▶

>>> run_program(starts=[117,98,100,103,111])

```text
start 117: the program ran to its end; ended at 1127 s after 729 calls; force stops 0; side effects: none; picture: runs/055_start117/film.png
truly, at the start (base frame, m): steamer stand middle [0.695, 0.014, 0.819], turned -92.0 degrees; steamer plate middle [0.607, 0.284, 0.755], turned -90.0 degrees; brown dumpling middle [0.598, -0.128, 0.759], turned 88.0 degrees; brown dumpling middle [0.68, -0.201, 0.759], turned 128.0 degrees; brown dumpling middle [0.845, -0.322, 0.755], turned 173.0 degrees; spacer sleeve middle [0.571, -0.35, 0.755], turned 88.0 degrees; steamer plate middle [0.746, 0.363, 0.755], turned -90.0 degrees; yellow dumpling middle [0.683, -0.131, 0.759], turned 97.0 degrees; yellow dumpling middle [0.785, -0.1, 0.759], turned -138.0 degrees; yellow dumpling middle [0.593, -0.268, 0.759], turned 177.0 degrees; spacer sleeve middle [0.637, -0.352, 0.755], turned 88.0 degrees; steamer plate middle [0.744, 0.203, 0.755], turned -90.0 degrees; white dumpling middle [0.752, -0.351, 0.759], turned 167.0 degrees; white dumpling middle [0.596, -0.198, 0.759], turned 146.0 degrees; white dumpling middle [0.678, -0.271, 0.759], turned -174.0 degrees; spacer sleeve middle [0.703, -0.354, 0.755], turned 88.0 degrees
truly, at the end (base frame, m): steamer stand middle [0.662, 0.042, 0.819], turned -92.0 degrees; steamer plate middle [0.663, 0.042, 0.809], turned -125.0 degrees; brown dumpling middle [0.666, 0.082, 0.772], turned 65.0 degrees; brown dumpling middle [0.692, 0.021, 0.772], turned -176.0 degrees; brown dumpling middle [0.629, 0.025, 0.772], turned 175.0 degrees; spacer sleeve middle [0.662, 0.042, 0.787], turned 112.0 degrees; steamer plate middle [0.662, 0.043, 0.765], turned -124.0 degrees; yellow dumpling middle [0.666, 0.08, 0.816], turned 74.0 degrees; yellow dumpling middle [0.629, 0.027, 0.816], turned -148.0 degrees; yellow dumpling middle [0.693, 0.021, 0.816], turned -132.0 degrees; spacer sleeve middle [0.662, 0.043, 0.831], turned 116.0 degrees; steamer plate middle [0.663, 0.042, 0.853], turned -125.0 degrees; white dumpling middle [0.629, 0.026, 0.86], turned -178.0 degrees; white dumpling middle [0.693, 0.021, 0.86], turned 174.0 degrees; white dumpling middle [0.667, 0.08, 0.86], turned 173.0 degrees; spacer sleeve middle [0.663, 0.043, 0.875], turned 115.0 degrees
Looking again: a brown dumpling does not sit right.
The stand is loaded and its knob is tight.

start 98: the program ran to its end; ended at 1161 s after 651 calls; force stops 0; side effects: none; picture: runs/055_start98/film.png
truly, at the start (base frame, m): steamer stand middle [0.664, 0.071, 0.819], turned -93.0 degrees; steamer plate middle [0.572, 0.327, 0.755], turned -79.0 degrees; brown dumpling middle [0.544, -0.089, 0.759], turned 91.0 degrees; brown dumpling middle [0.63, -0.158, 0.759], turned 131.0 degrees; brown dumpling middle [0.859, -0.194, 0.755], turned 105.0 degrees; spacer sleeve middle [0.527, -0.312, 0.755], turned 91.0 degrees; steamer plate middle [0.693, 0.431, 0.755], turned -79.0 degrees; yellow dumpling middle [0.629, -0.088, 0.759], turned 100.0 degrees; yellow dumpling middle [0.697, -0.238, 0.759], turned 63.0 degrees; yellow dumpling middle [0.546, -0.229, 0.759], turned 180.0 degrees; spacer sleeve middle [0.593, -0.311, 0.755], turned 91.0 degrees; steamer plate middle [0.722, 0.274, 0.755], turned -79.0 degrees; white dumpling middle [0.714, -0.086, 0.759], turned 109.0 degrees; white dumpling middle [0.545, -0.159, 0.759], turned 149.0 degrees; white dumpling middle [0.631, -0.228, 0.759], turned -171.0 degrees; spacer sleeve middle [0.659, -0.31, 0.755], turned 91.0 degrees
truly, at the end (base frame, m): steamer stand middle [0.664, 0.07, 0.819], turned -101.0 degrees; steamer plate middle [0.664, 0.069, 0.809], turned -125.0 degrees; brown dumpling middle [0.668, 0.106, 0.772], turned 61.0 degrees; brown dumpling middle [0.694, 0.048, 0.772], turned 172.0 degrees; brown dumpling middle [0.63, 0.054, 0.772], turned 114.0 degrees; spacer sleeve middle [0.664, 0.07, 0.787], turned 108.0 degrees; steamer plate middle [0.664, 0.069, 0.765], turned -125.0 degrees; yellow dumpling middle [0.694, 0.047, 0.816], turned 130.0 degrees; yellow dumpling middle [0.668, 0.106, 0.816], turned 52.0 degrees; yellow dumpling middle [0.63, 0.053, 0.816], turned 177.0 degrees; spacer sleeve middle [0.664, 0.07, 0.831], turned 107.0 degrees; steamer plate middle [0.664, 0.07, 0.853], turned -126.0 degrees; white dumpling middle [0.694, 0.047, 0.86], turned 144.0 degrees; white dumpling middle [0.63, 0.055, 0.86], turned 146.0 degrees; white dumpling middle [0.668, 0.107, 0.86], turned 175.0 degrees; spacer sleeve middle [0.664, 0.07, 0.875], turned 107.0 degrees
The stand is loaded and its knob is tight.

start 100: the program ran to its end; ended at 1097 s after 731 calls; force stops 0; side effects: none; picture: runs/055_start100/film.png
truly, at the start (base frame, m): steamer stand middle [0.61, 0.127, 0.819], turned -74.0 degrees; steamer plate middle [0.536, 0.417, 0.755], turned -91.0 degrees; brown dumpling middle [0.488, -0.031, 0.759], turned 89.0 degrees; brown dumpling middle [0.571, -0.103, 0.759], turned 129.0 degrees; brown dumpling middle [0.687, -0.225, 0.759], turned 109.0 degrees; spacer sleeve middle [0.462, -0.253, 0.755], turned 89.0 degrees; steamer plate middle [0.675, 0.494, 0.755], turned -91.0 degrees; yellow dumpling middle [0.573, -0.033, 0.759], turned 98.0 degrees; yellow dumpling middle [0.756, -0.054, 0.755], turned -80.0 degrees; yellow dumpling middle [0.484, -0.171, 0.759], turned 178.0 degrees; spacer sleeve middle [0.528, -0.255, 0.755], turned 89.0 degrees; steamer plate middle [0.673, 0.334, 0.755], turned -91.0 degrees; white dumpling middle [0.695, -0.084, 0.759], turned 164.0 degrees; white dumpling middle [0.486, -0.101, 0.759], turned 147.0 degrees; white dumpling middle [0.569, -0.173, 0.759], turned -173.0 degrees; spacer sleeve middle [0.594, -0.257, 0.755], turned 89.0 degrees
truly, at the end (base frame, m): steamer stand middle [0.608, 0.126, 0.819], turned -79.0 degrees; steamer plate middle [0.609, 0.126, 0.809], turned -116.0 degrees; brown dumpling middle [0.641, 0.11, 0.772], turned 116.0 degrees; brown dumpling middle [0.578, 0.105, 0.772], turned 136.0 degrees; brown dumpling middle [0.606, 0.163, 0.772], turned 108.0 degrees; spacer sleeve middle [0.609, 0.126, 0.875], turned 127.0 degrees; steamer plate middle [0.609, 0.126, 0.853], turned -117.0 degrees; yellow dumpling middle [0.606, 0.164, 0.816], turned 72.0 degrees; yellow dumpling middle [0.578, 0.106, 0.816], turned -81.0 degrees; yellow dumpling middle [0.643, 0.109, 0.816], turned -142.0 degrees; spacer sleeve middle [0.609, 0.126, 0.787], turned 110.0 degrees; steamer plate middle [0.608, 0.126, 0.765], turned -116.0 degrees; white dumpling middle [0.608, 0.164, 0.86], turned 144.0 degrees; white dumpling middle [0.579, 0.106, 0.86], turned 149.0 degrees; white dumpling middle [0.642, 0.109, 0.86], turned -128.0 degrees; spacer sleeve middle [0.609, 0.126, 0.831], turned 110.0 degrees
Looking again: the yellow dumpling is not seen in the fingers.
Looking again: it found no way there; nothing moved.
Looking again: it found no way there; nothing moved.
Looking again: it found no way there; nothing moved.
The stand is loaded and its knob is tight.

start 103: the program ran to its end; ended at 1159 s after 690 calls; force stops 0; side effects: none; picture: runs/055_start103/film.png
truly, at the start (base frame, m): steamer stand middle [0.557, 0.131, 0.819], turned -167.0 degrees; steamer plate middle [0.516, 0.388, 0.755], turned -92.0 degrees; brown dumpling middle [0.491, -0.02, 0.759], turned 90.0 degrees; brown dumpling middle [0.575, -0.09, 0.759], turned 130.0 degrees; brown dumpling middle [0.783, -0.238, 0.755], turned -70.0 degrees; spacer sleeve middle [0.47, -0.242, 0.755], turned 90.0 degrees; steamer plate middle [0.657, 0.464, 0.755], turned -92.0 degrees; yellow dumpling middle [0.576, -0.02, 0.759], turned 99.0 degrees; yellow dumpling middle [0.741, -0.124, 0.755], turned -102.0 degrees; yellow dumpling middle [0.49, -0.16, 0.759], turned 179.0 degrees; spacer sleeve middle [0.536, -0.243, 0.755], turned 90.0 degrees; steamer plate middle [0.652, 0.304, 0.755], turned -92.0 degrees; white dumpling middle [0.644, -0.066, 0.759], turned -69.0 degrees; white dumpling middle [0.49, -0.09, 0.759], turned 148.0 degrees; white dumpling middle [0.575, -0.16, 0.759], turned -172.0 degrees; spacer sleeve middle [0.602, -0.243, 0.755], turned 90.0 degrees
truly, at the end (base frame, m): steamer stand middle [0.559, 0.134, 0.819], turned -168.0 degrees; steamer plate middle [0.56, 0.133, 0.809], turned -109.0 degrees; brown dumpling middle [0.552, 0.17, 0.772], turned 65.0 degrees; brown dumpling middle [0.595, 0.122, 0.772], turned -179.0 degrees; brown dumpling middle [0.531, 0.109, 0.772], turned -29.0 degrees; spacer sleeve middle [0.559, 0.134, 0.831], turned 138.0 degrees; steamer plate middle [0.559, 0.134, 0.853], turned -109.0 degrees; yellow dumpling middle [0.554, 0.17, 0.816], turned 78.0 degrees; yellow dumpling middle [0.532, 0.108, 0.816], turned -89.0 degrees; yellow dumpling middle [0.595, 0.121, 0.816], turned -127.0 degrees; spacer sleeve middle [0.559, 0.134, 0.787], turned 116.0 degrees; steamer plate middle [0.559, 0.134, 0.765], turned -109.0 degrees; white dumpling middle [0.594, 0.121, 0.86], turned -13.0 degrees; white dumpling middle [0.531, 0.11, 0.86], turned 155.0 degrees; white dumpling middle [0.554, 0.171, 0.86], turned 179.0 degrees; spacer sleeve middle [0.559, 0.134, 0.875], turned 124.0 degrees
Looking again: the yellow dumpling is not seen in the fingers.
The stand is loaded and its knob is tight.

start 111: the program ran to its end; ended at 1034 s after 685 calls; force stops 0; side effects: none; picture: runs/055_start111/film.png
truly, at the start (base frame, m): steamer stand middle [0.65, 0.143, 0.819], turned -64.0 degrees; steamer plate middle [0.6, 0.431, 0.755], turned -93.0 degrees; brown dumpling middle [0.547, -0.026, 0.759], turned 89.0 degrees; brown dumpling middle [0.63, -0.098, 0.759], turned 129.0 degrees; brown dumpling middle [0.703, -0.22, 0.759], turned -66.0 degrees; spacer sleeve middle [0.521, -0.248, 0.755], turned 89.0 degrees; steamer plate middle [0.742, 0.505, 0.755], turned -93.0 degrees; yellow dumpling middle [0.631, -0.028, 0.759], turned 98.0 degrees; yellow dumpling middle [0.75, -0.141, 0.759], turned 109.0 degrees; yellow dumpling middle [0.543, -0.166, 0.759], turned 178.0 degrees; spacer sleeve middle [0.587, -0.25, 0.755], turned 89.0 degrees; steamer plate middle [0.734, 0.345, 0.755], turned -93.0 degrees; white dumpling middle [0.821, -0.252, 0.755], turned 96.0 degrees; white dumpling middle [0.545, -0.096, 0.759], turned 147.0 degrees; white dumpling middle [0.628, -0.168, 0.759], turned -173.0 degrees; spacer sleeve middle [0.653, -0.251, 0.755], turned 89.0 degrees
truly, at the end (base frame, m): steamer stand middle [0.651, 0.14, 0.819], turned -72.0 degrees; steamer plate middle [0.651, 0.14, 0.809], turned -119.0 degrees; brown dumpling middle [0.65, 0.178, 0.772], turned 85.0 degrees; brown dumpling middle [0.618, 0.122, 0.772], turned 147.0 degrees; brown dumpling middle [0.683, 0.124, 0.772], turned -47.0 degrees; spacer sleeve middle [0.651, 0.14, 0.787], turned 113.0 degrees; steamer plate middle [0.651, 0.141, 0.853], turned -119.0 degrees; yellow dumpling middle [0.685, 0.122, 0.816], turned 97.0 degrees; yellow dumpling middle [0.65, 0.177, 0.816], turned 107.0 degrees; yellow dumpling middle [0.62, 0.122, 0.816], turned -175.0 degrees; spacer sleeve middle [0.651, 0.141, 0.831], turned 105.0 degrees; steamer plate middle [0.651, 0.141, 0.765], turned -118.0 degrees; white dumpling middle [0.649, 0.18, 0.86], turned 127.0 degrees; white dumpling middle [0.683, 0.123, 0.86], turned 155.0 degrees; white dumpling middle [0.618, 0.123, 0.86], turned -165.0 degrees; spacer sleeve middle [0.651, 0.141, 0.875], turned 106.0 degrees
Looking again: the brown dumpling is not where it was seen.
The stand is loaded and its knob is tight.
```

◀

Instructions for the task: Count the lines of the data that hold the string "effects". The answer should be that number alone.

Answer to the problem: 5